Un enseignant est assis sur son bureau et montre des choses au tableau. Des élèves sont assis en classe et écoutent.

L'augmentation de la taille des classes en Ontario mènera à l'élimination de 10 000 postes d'enseignants d'ici 2023-2024, selon un nouveau rapport.

Photo : iStock / skynesher

Radio-Canada

Un nouveau rapport indépendant brosse un tableau beaucoup plus sombre que ce que laissait entendre le gouvernement de Doug Ford au sujet de l'impact des coupes provinciales sur les postes d'enseignants.

Selon le rapport du Bureau de la responsabilité financière de l'Ontario (BRF), le nombre d'enseignants en Ontario chutera de 10 054 d'ici 2023-2024 comparativement à ce qu'il aurait été, n'eût été la décision du gouvernement d'augmenter la taille des classes.
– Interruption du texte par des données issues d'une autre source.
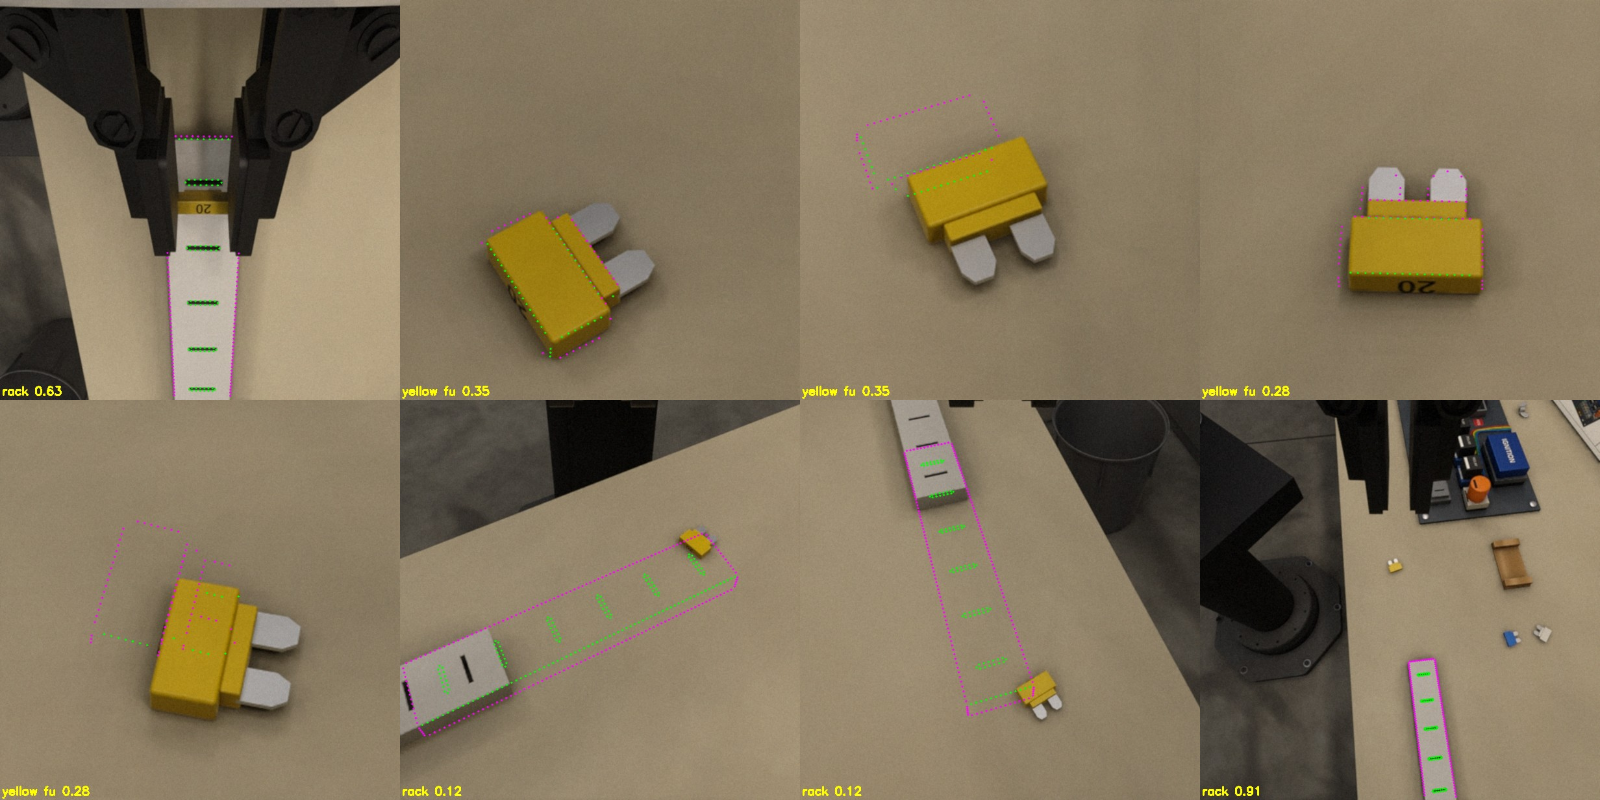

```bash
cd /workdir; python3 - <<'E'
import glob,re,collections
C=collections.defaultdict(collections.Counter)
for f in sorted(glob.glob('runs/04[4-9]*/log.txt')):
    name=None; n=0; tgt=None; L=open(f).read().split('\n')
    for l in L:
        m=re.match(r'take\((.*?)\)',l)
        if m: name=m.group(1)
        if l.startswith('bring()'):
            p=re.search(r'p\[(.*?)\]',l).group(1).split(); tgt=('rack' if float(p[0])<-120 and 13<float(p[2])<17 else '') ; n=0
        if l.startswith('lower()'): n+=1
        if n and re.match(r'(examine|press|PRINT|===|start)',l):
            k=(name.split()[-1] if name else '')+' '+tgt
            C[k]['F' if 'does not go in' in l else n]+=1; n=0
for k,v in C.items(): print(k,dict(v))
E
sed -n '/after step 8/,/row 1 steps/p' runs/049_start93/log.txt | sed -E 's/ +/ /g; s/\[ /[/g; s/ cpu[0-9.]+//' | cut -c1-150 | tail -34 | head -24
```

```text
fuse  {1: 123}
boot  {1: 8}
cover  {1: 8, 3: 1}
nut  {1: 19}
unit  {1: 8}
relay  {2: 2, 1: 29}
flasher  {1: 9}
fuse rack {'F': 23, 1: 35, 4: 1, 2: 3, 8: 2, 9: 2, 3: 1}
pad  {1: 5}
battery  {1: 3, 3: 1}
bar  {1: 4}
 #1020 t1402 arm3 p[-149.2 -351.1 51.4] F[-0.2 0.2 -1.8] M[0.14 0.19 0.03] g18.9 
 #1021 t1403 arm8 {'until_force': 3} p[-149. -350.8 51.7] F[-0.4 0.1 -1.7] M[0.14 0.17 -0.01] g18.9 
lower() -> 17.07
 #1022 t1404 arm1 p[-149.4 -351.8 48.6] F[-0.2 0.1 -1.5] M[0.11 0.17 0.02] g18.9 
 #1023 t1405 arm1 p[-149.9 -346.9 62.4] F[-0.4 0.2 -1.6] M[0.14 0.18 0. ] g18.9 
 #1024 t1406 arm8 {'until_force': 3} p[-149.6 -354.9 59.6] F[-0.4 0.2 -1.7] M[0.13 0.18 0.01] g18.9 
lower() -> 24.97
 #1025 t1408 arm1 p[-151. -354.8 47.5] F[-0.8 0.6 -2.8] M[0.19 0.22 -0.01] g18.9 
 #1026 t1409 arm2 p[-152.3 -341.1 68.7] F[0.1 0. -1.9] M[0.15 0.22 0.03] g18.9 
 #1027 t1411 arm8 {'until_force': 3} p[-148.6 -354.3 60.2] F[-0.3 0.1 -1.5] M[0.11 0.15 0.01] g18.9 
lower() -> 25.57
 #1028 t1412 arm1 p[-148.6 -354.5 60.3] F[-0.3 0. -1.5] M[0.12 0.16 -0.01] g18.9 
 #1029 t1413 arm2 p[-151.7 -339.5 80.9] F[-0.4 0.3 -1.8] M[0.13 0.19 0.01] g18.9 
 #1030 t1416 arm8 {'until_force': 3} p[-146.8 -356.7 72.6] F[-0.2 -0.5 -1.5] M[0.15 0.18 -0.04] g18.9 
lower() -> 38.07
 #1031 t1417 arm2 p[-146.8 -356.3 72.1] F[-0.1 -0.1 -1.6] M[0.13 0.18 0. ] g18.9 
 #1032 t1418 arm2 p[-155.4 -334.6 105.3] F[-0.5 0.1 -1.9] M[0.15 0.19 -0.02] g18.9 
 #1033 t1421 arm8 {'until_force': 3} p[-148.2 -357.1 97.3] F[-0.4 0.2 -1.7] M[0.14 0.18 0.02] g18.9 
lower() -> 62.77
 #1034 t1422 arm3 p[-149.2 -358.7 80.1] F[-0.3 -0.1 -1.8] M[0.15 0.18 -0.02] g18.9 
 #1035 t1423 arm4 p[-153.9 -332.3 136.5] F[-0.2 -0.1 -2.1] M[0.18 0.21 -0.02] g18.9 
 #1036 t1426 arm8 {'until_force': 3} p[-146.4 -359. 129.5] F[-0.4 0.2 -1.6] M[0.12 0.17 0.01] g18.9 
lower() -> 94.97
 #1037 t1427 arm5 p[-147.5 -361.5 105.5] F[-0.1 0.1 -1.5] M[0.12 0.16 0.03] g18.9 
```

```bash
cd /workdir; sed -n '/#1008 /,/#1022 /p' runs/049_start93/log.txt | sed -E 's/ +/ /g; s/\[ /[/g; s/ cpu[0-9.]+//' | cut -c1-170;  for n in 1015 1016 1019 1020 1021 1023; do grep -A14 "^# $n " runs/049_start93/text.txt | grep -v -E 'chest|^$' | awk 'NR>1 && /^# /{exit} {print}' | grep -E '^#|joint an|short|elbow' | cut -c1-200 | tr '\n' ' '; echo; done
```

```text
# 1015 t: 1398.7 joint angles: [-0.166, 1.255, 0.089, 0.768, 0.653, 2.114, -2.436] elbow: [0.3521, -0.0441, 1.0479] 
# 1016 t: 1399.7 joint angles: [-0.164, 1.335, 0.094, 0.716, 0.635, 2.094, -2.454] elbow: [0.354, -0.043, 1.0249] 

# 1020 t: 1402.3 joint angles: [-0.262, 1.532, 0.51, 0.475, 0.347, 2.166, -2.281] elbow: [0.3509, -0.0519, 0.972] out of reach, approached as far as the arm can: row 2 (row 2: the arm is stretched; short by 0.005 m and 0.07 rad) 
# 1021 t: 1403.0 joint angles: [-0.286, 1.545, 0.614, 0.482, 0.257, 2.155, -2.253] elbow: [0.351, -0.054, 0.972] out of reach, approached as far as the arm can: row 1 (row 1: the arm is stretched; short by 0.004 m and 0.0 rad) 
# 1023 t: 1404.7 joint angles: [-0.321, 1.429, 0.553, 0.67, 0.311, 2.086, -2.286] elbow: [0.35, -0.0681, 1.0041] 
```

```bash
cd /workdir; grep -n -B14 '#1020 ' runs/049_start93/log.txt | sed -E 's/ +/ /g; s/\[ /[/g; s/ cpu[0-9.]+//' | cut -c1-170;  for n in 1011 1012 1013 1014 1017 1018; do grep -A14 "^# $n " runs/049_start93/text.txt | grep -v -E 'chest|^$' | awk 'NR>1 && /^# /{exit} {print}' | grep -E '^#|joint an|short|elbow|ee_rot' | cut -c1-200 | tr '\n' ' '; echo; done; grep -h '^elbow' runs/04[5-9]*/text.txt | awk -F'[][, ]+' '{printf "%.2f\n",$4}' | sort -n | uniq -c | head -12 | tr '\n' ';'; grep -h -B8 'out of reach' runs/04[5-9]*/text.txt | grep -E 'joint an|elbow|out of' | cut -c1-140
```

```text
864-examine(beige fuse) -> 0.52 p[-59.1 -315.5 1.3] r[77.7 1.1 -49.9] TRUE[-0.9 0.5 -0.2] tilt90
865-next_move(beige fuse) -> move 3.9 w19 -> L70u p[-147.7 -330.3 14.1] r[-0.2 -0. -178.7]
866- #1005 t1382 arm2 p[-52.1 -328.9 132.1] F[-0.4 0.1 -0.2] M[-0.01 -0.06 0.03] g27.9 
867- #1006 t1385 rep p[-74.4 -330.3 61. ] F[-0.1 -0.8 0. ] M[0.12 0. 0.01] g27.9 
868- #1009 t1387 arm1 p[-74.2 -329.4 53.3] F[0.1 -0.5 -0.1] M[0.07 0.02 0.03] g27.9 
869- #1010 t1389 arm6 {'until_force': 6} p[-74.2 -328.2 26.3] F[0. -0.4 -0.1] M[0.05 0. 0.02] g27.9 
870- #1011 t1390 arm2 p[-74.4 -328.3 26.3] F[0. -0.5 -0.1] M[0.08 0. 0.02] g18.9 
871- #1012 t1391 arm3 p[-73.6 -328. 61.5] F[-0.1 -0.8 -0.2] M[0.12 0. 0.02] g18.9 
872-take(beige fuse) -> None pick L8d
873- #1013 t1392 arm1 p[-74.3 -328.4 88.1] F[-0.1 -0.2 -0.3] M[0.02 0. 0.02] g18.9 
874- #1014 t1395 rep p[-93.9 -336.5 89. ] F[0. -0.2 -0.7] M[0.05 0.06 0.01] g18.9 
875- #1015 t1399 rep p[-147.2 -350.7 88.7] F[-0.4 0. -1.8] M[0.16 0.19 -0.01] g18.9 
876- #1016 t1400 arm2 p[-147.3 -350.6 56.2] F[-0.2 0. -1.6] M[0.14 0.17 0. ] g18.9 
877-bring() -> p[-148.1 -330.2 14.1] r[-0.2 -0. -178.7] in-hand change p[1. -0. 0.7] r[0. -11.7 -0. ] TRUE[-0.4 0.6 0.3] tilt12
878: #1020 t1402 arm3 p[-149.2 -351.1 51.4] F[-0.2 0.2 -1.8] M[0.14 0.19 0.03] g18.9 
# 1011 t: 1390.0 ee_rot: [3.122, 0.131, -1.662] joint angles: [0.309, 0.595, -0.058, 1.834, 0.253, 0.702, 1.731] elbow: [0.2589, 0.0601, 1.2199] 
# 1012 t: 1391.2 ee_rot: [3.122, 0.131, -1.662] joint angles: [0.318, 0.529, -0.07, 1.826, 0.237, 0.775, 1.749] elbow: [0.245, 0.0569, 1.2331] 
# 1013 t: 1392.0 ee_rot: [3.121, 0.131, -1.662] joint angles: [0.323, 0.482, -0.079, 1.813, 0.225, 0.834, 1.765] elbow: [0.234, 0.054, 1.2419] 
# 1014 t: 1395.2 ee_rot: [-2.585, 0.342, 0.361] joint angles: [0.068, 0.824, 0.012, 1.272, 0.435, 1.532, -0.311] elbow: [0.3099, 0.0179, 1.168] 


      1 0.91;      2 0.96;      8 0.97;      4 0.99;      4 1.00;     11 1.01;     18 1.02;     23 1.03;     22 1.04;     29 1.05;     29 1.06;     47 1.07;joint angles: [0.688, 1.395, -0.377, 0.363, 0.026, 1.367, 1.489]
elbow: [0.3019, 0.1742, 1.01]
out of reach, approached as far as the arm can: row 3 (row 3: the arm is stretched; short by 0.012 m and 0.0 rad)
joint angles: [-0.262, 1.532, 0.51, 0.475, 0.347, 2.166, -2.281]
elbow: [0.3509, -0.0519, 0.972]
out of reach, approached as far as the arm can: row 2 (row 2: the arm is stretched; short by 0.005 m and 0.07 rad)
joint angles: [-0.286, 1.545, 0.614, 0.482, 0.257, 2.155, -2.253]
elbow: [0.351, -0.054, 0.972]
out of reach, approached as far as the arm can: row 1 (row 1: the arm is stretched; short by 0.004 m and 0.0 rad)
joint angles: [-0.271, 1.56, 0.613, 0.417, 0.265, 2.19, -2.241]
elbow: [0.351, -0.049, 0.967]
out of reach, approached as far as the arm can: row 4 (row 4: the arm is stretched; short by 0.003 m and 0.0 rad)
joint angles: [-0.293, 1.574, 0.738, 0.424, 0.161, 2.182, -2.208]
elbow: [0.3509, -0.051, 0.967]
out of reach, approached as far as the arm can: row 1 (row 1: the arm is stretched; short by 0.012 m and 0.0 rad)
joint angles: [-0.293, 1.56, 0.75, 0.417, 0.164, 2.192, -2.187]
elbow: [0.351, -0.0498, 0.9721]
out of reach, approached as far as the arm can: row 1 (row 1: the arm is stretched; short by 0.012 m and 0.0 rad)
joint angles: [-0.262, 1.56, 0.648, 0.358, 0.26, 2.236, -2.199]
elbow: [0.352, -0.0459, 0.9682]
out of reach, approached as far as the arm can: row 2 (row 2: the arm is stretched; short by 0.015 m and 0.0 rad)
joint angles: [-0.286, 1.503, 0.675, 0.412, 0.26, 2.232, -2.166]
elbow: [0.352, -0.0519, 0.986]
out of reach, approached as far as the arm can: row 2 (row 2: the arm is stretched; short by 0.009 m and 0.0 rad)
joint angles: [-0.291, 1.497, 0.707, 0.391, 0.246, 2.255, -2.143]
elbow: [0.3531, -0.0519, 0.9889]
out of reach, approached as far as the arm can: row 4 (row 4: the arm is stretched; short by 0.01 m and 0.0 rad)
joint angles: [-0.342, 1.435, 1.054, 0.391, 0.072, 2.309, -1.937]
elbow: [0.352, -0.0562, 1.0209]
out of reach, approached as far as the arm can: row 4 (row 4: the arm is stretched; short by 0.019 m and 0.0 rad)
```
Le BRF précise que sur ce nombre, environ 7000 postes d'enseignants seront éliminés par attrition, les 3000 restants étant des postes qui auraient été créés si la taille des classes était restée inchangée.

Le ratio d'élèves par classe au secondaire passera de 22 à 28 en moyenne, alors qu'il augmentera de 23 à 24, de la 4e à la 8e année.

Le printemps dernier, le gouvernement indiquait qu'environ 3500 postes seraient abolis en quatre ans, en raison de cette augmentation de la taille des classes pour des raisons d'économie budgétaire.

La différence entre ces deux projections : la province tient compte uniquement du nombre de postes éliminés durant cette période, alors que le BRF calcule aussi le nombre d'enseignants qui auraient été ajoutés dans les écoles avec la croissance de la population scolaire, si le ratio d'élèves n'avait pas changé.

Peter Weltman en conférence de presse.

Le directeur de la responsabilité financière de l'Ontario, Peter Weltman.

Photo : Radio-Canada / Michel Bolduc

Selon le directeur de la responsabilité financière Peter Weltman, les deux approches sont bonnes.

Il ajoute que les conservateurs ont investi suffisamment de fonds pour qu'aucun enseignant ne perde son emploi dans la transition, les coupes de postes étant plutôt réalisées grâce à l'attrition, comme promis par le gouvernement.

Le rapport ne précise pas combien il y aura de postes en moins dans les écoles françaises comparativement aux établissements anglophones.

Réactions

La députée néo-démocrate Marit Stiles affirme que l'analyse du BRF « confirme » ses appréhensions selon lesquelles les compressions du gouvernement Ford auront un effet « dévastateur ».

C'est une réduction massive du côté des enseignants, dit-elle.

Pour sa part, le candidat à la chefferie des libéraux Steven Del Duca accuse Doug Ford d'avoir « menti » aux Ontariens. On a maintenant les faits et Ford a menti. Il va faire disparaître 10 000 enseignants des classes en Ontario, lance-t-il.

Le ministre de l'Éducation, Stephen Lecce, répond ceci : [Le rapport du BRF] confirme ce qu'on a toujours dit, soit qu'aucun enseignant ne perdra son emploi en raison de notre politique sur la taille des classes. Le plan de notre gouvernement fonctionne.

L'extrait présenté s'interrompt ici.